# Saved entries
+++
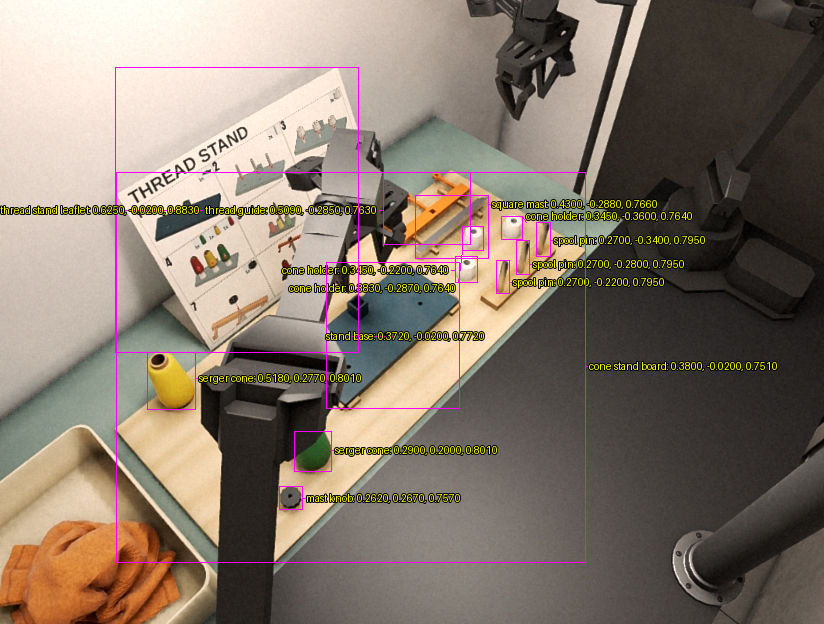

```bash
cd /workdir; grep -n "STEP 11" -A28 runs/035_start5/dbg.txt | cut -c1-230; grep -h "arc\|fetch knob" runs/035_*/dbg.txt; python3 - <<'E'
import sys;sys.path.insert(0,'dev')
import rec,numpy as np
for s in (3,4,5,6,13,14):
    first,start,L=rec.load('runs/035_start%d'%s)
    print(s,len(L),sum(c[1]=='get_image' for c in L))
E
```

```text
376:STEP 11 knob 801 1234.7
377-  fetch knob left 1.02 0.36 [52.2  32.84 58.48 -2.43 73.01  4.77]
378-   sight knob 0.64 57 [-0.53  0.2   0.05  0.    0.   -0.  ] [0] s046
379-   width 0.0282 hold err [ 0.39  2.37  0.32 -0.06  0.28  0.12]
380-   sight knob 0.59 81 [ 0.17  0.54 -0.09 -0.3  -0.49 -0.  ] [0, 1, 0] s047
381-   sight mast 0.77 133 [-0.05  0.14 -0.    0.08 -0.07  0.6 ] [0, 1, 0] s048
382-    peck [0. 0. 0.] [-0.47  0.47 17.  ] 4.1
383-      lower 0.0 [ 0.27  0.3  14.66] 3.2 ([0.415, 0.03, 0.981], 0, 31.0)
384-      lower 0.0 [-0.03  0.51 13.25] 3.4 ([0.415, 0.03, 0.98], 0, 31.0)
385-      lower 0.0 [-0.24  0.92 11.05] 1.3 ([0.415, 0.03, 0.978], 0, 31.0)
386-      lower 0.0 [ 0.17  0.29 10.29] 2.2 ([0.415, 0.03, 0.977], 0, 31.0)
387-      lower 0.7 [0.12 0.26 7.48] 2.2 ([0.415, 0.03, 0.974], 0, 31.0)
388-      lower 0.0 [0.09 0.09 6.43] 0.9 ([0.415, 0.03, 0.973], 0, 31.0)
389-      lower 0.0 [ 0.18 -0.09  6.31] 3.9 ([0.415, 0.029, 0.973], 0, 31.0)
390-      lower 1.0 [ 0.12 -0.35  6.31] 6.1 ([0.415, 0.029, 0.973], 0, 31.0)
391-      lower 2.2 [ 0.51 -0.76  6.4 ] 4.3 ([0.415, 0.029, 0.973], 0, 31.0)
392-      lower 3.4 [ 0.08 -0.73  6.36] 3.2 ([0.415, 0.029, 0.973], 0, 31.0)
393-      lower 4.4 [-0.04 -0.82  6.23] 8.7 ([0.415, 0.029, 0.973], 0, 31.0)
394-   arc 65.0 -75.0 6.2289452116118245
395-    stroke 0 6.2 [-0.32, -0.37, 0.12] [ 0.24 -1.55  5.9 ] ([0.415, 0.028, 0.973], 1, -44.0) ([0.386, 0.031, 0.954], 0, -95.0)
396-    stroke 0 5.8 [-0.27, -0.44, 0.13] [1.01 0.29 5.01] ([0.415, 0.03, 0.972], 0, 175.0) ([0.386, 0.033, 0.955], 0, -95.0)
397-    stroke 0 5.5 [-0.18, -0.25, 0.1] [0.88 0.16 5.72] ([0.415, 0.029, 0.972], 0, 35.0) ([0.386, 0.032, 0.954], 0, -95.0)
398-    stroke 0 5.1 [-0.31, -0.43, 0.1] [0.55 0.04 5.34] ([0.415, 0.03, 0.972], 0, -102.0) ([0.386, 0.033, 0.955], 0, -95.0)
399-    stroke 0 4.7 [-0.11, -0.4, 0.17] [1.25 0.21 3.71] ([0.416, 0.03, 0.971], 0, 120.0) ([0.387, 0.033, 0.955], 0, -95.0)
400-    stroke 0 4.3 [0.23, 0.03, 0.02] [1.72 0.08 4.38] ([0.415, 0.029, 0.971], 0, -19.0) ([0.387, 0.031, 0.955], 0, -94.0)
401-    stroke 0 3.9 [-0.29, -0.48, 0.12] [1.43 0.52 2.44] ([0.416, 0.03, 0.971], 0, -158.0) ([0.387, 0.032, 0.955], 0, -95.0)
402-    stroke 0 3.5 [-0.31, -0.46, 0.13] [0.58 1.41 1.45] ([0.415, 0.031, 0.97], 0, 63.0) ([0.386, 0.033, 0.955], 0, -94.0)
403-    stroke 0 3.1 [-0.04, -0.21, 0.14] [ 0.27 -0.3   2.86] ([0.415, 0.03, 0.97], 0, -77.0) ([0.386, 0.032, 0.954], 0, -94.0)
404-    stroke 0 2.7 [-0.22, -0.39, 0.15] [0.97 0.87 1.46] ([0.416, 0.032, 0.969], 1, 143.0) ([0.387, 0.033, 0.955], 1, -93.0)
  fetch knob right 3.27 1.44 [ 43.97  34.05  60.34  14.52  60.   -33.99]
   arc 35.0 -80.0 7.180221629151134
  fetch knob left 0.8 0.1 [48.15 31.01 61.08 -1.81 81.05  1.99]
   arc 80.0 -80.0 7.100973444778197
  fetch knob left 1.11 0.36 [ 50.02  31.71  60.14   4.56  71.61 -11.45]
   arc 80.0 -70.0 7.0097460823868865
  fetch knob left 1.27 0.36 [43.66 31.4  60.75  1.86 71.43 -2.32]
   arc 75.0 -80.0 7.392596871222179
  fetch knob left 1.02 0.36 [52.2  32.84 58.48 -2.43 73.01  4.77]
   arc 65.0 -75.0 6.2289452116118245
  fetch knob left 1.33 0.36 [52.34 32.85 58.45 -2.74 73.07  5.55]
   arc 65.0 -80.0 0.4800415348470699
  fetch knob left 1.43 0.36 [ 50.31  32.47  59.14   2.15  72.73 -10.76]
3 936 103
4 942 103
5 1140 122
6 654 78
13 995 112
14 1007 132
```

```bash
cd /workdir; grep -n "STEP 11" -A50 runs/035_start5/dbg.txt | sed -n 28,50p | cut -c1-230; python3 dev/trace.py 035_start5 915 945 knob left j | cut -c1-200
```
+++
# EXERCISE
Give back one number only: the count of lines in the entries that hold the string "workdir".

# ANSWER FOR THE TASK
2